Saudi Aramco’s earnings soared as oil prices and production climbed, allowing the world’s biggest crude producer to cover its quarterly dividend of $18.75 billion with free cash flow.
Third-quarter profit rose to 114.1 billion riyals ($30.4 billion) from 44.2 billion riyals year ago, beating a company-compiled estimate of $29.1 billion. Free cash flow was $28.7 billion.
Aramco and its Big Oil rivals have benefited from the global economic recovery, which has helped push crude prices up by about 65% this year to more than $80 a barrel. That helped Aramco eclipse Apple to once again become the world’s most profitable firm.
The state-controlled firm was also helped by higher oil output after Saudi Arabia ended unilateral supply cuts implemented as part of an OPEC+ deal earlier this year. The kingdom’s crude production averaged 9.6 million barrels a day between July and September, up from 8.5 million in the second quarter.
“Some headwinds still exist for the global economy, partly due to supply chain bottlenecks, but we are optimistic that energy demand will remain healthy for the foreseeable future,” Chief Executive Officer Amin Nasser said in a statement on Sunday.
Aramco’s annual dividend of $75 billion, the world’s largest, is a crucial source of funding for Saudi Arabia. The government, which owns 98% of the stock, is trying to narrow a budget deficit that ballooned last year as energy prices tanked with the spread of the coronavirus.
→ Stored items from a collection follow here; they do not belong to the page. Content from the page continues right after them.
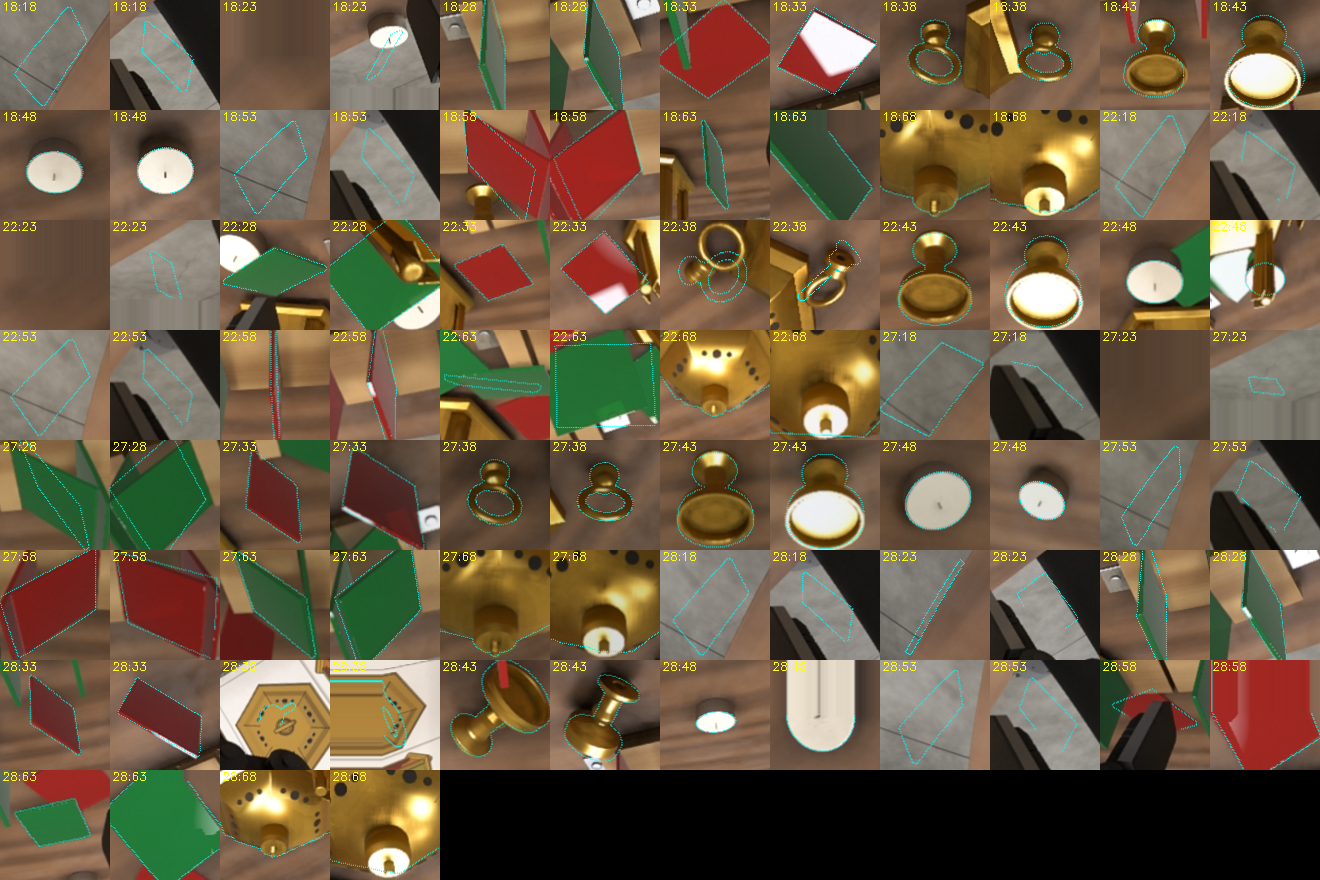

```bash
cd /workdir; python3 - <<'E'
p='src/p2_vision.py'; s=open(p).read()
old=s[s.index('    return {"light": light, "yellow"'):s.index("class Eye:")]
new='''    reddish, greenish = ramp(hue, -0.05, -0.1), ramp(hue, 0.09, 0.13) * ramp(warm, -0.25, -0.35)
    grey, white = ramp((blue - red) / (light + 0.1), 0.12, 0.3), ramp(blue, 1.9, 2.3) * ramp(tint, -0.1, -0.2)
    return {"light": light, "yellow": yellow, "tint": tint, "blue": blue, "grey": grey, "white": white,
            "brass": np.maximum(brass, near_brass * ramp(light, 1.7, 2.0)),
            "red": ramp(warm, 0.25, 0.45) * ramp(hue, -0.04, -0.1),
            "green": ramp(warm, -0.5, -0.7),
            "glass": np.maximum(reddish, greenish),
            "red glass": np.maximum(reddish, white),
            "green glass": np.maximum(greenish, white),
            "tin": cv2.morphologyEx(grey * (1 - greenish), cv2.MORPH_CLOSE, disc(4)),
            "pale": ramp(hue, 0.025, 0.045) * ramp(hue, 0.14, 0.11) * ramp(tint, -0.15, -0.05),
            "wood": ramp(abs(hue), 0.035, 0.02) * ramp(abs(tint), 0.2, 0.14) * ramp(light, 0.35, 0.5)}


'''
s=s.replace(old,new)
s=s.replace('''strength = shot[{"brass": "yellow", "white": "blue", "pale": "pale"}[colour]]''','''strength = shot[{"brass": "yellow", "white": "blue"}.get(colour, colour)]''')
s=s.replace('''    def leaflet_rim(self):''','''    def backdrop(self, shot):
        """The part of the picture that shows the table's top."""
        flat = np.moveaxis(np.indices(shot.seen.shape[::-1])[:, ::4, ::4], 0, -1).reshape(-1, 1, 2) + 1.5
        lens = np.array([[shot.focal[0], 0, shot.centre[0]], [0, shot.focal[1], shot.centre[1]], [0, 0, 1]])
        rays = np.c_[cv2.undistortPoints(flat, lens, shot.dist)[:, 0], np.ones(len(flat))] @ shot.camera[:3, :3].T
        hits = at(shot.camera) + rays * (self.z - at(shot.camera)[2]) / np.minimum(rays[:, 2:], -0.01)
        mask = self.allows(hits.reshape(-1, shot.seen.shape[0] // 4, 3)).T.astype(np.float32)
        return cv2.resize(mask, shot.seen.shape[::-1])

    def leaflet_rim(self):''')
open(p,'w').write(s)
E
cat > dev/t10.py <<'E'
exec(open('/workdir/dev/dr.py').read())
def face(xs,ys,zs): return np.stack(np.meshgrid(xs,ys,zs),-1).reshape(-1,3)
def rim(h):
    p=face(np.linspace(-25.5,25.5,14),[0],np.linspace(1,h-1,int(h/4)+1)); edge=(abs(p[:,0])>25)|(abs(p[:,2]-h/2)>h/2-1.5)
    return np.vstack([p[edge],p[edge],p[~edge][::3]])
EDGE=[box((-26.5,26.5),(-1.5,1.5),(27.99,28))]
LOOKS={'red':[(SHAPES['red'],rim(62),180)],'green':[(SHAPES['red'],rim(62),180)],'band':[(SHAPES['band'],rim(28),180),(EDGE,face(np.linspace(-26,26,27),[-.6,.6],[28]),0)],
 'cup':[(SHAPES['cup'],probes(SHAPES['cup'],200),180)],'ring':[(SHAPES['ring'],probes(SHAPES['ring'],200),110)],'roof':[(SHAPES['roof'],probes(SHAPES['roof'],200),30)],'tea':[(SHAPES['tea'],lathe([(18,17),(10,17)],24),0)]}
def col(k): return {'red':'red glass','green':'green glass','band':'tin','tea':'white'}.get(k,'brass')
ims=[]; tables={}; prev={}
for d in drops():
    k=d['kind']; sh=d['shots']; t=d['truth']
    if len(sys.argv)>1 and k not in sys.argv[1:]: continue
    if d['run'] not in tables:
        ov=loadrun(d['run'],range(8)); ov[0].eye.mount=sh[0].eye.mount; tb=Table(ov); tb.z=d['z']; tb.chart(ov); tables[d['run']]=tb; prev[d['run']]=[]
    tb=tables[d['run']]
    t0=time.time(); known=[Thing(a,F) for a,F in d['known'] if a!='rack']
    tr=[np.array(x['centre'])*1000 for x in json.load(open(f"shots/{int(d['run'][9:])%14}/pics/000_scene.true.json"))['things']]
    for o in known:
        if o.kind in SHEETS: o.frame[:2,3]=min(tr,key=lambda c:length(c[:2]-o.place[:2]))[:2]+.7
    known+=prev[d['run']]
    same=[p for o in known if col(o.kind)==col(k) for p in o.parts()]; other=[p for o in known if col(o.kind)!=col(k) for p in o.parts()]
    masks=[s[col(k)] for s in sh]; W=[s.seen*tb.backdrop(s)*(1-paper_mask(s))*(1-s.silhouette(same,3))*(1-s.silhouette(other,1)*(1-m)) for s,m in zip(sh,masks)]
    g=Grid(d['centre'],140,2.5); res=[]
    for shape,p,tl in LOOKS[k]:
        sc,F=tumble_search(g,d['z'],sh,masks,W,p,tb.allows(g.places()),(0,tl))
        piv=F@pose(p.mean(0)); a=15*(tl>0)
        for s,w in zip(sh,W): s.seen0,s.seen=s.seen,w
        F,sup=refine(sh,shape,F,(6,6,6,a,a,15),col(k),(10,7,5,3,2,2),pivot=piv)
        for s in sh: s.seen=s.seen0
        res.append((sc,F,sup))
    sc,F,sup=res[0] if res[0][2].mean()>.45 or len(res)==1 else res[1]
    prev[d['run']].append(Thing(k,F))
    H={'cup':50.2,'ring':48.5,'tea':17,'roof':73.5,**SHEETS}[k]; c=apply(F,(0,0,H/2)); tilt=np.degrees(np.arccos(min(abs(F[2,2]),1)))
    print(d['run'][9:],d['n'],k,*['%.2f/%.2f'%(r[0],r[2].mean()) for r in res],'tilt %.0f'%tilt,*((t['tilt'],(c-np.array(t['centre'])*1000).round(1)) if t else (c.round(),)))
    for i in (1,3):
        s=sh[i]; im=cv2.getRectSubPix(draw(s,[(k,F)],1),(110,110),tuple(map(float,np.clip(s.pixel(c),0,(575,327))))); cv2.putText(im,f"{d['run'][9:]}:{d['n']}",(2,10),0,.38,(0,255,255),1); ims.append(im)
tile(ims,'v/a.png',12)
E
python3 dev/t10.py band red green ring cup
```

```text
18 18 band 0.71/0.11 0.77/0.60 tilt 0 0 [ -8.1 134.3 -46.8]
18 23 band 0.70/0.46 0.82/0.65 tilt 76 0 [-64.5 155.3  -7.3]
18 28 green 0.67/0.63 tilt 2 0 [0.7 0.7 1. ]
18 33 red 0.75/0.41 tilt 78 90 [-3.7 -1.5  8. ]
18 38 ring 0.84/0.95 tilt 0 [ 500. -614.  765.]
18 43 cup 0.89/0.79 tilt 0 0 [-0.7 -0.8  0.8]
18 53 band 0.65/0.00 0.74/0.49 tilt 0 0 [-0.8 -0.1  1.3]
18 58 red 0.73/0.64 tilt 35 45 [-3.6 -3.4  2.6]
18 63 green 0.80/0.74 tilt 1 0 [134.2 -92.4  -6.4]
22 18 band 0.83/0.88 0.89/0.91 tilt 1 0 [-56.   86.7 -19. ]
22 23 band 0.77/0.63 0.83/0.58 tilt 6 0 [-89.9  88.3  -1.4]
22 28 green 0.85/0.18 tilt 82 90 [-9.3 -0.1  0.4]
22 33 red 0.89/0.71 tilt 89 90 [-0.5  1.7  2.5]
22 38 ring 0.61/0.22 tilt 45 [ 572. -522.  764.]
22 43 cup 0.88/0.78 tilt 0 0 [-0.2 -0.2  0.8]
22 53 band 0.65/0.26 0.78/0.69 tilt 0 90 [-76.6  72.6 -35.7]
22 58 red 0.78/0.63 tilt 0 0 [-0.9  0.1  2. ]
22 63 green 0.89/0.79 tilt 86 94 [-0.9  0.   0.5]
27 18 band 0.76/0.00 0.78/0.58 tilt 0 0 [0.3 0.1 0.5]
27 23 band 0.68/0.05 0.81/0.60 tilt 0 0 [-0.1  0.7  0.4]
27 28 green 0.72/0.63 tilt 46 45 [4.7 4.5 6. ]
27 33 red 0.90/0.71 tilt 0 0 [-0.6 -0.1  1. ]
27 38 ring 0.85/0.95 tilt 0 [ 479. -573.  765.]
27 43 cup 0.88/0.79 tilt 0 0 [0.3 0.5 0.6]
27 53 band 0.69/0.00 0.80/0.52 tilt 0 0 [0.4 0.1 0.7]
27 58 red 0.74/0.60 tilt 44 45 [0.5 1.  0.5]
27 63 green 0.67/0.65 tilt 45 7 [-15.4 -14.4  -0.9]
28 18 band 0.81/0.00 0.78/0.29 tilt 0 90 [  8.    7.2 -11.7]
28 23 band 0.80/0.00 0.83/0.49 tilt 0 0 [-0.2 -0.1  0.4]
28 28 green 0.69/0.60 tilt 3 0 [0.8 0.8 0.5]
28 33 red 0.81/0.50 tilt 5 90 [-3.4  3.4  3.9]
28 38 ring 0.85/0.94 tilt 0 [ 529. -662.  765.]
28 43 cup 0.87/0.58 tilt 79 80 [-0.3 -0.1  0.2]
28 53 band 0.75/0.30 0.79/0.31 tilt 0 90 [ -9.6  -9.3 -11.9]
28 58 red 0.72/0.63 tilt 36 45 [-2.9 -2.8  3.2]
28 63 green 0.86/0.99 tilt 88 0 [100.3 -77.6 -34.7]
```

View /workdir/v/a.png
Yet, even with crude prices surging, Aramco has eschewed calls from some analysts to pay out more cash to shareholders. Instead, the company has used its cash to reduce gearing, which has fallen to 17.2% from 23% at the end of 2020.
The company is also sticking with its plans to spend about $35 billion on capital expenditure this year, even as it pushes ahead with plans to boost maximum production capacity to 13 million barrels a day, a project which it has said should be completed by around 2027.